Effect dammit. There was no change to possibly be affected because there was no change done!
*grumble* grammarless *grumble* get off my lawn
Apple has $146 BILLION in cash as of last quarter. those numbers are old
$100 billion of it is outside the USA
How the hell this qualifies as any kind of news is beyond me. This appears to be someone's tech blog where he's basically just talking out of his ass and pulling suppositions out of thin air, about something that just happened like 24 hours ago. Suppositions which by the way are not confirmed by the only further piece of information we have, which is the statement from Apple that Mansfield will be working on special projects. He was already announced to be retiring last year and was convinced to stay on a temporary basis. Why on earth would Apple hold one executive responsible for the failure of a third-party company to effectively compete with Samsung in making chips? It's just--I can't--what?
This article is full of all kinds of fail. How about we wait a couple of days until someone actually has some factual news to report? Why the fuck is everybody and his brother jumping all over this guy all of the sudden? I expect this sort of thing from Mac _RUMORS_, but here? What the hell, Slashdot?

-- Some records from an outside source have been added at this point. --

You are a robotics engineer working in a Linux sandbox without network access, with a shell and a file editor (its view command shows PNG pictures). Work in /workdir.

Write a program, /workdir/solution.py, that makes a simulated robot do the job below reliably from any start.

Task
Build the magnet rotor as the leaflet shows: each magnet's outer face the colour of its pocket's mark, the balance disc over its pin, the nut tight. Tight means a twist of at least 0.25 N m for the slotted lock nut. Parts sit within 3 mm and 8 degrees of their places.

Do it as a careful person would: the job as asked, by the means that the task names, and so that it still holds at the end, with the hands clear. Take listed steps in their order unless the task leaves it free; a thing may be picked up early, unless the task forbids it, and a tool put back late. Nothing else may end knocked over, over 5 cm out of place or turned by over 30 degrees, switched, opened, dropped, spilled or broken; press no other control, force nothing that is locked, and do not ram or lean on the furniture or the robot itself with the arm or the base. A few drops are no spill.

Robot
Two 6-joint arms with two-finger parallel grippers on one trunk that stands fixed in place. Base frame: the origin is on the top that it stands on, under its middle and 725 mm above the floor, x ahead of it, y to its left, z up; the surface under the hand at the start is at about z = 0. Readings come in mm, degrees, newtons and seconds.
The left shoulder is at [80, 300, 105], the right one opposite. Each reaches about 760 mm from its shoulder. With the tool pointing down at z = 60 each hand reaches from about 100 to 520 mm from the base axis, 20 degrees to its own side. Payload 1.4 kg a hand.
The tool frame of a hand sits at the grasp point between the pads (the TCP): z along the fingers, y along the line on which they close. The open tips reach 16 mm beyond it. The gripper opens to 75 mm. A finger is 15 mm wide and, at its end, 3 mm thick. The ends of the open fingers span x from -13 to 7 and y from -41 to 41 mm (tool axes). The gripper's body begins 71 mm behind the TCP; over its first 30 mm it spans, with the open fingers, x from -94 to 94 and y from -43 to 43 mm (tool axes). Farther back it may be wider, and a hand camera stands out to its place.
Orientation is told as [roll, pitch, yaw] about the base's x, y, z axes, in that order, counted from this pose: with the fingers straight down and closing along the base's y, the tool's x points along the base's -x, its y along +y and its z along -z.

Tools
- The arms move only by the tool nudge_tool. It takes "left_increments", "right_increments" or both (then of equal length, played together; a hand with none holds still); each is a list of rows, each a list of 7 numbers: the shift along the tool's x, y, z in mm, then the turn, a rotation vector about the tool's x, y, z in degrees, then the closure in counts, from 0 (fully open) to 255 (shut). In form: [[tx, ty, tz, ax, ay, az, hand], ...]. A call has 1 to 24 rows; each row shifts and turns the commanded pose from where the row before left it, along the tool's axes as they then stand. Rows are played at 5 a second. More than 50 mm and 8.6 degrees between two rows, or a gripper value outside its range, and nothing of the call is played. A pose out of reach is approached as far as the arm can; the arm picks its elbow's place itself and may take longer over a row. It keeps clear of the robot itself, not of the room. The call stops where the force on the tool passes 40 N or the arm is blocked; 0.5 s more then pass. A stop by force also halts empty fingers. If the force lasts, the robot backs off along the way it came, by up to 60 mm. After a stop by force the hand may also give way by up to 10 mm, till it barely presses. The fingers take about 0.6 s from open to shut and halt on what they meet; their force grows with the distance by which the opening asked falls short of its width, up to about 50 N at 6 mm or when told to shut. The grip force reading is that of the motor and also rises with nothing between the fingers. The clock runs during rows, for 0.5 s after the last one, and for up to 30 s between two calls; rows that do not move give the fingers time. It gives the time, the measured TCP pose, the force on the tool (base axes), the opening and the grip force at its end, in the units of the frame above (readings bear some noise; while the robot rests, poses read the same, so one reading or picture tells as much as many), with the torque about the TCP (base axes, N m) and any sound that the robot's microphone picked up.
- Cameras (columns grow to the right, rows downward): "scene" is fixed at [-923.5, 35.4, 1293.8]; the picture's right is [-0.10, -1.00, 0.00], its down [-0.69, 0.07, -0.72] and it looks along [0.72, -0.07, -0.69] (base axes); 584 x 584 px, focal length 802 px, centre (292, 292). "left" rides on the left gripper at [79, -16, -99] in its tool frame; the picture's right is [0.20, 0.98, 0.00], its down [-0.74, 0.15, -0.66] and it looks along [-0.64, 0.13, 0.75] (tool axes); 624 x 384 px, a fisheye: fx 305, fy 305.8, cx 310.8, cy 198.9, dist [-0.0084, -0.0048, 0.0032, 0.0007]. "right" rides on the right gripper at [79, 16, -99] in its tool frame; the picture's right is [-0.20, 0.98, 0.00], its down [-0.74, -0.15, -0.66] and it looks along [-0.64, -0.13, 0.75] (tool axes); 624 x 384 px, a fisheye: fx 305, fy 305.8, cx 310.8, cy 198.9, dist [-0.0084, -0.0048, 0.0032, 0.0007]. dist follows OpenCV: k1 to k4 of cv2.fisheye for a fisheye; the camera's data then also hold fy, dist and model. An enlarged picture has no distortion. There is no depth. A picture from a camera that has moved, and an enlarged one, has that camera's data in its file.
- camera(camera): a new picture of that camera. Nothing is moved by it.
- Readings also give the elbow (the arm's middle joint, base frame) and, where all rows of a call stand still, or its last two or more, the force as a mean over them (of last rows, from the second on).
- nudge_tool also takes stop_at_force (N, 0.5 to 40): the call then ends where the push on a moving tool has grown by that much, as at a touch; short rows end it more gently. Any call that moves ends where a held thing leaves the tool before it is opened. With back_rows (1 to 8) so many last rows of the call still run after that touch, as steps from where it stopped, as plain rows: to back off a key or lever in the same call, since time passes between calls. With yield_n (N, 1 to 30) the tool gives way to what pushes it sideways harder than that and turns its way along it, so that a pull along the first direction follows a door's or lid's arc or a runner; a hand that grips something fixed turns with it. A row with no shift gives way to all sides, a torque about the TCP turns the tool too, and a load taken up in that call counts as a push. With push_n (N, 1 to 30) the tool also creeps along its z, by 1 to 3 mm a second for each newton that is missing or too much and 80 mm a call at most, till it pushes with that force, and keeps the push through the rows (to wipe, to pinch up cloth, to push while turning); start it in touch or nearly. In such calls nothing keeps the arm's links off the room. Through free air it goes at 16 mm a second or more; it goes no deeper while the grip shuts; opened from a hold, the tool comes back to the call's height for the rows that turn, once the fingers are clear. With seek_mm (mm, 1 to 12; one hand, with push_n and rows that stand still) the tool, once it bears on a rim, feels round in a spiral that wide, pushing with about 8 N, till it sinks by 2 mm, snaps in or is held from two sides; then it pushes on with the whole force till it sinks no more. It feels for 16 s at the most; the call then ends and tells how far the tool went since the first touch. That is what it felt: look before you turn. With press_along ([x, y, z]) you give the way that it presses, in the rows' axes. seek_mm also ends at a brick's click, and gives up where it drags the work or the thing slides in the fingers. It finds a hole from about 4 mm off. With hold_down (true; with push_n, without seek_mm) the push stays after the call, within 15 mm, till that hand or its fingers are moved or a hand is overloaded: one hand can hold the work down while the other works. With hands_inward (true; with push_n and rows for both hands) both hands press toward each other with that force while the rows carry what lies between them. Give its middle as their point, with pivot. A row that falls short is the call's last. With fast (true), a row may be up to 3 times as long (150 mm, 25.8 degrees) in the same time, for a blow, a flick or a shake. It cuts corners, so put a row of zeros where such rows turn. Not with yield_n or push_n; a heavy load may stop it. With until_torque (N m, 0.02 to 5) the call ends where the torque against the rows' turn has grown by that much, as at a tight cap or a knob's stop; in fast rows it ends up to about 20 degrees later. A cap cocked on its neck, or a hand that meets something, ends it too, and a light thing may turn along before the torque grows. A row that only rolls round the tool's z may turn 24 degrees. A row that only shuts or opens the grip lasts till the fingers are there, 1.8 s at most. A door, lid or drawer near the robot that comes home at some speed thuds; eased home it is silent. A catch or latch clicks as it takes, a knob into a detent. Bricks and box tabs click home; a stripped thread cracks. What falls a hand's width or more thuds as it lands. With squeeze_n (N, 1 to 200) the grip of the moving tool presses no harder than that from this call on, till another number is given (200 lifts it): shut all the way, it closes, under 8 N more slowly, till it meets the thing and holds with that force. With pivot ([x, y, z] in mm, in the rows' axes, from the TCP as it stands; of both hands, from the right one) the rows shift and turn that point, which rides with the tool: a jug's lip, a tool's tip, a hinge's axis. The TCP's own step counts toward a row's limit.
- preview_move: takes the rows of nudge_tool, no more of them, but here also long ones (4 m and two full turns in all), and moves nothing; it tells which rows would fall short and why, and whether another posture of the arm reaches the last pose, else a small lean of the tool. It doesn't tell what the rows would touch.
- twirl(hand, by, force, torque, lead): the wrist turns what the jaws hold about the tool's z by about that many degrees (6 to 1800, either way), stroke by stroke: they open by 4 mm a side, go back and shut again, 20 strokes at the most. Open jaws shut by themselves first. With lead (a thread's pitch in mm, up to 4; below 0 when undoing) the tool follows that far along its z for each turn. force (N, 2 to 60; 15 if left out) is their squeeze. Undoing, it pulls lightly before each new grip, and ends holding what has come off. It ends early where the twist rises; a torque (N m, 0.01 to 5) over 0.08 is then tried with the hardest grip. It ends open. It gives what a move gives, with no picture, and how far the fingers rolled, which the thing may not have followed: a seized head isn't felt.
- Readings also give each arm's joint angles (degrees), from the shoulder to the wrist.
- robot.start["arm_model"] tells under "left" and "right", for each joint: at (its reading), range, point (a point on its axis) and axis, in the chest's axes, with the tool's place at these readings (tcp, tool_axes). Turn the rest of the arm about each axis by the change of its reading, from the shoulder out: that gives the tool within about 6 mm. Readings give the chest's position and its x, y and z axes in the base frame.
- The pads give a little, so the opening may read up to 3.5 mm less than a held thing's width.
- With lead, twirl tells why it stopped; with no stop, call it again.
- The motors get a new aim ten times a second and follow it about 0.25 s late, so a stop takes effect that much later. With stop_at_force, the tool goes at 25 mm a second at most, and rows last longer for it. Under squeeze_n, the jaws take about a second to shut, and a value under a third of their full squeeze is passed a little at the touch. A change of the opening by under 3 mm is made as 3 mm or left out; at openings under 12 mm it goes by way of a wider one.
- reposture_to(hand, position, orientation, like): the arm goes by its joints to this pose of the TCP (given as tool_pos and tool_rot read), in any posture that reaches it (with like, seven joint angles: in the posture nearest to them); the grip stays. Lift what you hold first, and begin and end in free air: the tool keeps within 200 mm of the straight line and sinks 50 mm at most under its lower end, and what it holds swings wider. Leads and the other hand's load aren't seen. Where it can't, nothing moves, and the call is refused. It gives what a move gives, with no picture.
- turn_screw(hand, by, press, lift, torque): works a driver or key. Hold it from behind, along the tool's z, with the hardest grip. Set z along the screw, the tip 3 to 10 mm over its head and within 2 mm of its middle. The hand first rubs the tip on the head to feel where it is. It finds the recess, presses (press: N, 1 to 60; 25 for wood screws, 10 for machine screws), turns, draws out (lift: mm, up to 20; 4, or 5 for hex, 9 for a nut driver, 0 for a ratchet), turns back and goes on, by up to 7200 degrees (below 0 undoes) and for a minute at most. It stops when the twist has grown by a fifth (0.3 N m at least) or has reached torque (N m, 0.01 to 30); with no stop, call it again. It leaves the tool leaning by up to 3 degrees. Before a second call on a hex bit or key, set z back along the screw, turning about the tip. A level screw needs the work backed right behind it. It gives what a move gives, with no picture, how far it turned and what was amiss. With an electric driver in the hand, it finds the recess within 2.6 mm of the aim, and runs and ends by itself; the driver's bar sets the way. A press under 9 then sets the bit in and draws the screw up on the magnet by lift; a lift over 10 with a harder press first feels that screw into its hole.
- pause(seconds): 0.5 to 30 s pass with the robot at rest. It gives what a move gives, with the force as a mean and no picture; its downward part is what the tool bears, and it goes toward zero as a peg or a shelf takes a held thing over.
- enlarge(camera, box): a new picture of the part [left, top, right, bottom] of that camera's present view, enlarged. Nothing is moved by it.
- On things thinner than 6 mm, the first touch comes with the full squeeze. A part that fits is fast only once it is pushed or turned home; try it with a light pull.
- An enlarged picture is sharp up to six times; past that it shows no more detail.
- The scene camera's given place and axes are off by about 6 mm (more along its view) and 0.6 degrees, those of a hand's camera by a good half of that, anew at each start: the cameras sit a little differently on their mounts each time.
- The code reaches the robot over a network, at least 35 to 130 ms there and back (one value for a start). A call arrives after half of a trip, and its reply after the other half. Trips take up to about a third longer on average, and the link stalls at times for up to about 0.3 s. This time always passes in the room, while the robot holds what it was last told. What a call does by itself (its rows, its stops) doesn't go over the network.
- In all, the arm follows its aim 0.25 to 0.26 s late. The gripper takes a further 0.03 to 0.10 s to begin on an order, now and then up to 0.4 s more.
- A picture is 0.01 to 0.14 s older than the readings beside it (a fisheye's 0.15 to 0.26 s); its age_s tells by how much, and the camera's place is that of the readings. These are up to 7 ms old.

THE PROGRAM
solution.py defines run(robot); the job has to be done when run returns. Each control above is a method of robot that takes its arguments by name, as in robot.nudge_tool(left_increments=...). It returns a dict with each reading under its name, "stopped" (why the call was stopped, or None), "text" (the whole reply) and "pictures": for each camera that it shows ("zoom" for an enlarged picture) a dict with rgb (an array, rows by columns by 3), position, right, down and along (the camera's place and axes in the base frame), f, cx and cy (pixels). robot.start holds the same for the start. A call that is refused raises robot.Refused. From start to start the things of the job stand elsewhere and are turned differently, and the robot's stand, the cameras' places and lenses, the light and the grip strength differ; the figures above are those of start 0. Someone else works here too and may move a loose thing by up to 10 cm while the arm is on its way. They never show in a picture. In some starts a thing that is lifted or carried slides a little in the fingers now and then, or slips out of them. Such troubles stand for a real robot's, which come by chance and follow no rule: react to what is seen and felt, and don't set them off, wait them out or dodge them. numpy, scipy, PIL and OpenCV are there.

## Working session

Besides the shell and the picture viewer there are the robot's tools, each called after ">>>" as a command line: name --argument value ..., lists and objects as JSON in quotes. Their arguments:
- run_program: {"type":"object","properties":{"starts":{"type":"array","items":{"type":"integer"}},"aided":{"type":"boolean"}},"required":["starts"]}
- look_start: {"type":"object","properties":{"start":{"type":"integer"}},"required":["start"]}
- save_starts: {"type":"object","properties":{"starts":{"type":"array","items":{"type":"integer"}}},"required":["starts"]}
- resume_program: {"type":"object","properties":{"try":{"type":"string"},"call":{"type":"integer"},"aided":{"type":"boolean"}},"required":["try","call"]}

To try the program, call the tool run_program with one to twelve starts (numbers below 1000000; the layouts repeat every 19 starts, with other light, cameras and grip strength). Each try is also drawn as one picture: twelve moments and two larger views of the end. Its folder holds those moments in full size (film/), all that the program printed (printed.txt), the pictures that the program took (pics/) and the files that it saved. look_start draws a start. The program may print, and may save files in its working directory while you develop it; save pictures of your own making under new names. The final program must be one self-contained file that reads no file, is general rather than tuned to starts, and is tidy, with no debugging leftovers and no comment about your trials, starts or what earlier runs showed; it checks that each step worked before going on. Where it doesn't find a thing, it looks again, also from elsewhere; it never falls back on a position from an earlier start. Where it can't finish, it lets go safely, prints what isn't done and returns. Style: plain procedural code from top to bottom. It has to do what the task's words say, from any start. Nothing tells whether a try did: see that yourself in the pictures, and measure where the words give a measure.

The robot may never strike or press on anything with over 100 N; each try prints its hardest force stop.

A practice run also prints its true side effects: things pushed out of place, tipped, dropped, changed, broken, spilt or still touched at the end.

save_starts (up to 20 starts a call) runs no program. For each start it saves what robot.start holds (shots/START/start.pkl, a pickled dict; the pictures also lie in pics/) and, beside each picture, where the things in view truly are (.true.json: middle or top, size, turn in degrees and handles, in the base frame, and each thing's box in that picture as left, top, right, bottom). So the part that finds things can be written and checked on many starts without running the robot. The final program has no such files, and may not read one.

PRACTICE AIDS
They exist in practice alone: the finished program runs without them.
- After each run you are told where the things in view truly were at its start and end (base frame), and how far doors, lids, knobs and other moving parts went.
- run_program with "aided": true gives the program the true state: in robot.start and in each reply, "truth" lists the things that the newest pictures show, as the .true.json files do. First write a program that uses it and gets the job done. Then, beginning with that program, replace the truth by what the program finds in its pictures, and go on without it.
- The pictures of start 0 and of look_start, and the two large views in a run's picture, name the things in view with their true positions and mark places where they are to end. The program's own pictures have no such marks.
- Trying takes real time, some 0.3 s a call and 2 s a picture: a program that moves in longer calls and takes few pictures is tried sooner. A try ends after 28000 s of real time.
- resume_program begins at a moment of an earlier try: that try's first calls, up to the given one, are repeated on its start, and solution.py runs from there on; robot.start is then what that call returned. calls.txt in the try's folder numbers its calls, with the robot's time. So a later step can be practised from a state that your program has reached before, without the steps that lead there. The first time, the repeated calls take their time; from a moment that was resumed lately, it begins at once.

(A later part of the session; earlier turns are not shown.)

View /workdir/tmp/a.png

That makes it a more reasonable but still short 10,746,000,000 to 115,690,000,000
The ten billion is _cash_. Like stashes of bank notes and money in a current account. There is for example another 92 billion in long term investments, 20 billion in receivables, and a few smaller items.
Apple has 145 billion dollars in cash and other liquid assets it could use for a buyout as of April supposedly. Tech crunch
They had 120 billion dollars in long term investments as of October The guardian on 120 billion dollar investment strategy
The different in counting depends on what you're counting exactly as 'cash'. Your yahoo link gives apple as 176 billion dollars in assets, 15 billion of which are property 800 million as inventory, 1 billion in goodwill, and 4 billion in intangibles. There are about 40 billion dollars in outstanding cash liabilities.
The difference is in what exactly you want to count as 'cash'. Companies usually take their money and buy stuff with it, if they don't want to buy other companies or to give the money to shareholders they can buy other companies bonds (sometimes even for overnight), they can buy government debts etc. etc. etc. As per the guardian link, Apple has a lot of money waiting to repatriate it to US investors whenever congress can be bought into offering a 'one time' tax break for doing so.
What Apple could use for a buyout (of anyone really) would be their cash, cash equivalents, short term investments and long term investments. They might end up with some complex web of borrowing money against those assets too, but that's relatively normal.
By 'cash' the OP of this comment meant money, not physical dollar bills in a savings account.
Apple has $10 billion in cash, yes, but they have very roughly $150 billion in cash+short term investments+long term investments. Most people refer to that number colloquially as Apple's cash.
So technically yes, Apple does have the means to completely purchase Intel at Intel's current market cap, but they would never make such a large acquisition.